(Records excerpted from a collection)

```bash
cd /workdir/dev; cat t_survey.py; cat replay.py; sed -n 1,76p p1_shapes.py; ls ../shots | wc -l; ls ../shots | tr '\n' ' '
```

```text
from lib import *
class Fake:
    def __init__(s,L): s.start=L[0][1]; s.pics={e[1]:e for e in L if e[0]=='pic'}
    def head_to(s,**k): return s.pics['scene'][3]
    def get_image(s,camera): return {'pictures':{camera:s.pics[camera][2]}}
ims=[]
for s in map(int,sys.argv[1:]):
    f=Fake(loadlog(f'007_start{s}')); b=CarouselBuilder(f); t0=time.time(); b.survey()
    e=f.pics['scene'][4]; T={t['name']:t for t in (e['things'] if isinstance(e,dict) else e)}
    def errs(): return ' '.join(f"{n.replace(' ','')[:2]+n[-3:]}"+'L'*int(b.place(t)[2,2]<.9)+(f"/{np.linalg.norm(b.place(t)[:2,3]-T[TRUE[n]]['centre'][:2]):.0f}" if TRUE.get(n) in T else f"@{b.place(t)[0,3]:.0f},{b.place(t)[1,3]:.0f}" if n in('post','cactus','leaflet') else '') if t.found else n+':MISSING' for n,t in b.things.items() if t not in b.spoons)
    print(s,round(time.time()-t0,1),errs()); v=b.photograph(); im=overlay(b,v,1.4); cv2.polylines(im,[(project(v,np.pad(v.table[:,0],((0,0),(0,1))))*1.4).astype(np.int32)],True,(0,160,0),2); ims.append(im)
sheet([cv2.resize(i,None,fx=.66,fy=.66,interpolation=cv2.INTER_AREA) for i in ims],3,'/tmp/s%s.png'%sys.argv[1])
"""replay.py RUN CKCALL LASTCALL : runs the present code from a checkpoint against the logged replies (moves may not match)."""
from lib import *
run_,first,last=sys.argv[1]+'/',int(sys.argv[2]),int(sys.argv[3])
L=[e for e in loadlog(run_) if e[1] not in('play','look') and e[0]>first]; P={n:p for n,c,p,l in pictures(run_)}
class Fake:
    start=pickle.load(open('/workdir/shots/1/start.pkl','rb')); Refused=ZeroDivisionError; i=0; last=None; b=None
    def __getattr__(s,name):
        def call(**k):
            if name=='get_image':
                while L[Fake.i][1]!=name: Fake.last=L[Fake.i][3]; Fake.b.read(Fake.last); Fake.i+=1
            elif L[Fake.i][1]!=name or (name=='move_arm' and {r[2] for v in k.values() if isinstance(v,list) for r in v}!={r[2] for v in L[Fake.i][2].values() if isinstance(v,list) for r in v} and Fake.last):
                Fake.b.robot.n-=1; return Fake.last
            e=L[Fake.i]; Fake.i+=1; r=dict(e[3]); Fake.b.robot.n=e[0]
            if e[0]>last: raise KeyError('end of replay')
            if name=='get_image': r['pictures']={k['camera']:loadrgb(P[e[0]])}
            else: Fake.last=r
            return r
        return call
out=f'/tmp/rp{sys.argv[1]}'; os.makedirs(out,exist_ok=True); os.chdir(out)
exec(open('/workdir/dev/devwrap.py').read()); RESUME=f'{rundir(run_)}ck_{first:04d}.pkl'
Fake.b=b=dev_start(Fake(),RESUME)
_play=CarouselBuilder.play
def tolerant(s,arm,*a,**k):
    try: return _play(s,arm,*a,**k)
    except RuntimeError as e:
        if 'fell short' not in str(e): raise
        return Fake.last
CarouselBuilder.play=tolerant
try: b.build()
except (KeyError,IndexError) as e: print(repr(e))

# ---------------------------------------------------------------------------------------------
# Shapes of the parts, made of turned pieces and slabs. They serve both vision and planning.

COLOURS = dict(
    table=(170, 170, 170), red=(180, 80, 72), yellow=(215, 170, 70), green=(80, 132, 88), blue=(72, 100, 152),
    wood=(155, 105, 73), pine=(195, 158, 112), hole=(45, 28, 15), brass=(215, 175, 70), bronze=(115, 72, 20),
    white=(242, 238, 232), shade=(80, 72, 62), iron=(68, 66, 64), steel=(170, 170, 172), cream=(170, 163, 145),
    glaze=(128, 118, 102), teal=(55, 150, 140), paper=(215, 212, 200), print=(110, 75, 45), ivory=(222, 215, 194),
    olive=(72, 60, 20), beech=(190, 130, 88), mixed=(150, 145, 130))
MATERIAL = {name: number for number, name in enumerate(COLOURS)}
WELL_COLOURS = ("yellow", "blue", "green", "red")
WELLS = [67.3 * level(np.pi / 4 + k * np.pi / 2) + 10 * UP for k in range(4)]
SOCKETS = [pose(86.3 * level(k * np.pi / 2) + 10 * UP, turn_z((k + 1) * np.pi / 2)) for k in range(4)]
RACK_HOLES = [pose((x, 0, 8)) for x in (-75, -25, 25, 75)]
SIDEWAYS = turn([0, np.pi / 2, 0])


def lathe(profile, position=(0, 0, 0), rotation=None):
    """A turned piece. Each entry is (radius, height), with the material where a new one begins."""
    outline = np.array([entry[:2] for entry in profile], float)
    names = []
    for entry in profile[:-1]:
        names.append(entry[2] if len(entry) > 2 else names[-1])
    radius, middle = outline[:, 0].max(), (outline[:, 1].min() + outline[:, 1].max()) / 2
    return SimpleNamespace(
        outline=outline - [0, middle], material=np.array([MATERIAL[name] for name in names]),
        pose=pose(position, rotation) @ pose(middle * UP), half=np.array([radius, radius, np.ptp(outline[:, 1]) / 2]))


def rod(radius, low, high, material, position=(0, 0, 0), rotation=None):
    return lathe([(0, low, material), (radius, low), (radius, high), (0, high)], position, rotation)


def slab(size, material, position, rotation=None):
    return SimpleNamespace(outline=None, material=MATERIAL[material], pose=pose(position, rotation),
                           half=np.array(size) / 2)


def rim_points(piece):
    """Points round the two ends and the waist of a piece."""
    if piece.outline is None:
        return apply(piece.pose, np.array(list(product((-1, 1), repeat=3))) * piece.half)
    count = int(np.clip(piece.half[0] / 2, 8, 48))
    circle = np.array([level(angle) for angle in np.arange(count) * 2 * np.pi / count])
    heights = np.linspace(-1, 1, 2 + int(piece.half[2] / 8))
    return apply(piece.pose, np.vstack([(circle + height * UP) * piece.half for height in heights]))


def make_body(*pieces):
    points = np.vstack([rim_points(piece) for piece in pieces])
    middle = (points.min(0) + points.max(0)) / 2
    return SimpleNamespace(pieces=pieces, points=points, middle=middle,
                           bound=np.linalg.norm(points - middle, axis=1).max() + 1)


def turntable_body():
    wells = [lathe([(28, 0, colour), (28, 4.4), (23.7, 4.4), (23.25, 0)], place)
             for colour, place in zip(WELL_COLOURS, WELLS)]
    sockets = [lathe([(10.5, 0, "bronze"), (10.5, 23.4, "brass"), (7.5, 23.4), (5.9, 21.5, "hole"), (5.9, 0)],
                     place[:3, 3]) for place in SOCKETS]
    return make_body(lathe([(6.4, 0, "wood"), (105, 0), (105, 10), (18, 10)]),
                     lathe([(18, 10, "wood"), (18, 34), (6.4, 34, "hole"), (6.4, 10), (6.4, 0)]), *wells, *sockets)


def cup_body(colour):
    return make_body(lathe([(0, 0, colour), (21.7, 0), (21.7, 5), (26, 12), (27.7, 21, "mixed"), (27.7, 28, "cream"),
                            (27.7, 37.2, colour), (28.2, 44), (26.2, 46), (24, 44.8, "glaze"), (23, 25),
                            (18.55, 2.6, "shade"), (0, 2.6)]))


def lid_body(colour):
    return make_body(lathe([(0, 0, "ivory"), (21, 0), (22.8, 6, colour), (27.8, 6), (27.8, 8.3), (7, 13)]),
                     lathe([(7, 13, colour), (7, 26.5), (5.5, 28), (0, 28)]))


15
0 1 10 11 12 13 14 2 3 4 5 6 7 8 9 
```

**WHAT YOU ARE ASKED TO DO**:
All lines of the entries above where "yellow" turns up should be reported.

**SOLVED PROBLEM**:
    table=(170, 170, 170), red=(180, 80, 72), yellow=(215, 170, 70), green=(80, 132, 88), blue=(72, 100, 152),
WELL_COLOURS = ("yellow", "blue", "green", "red")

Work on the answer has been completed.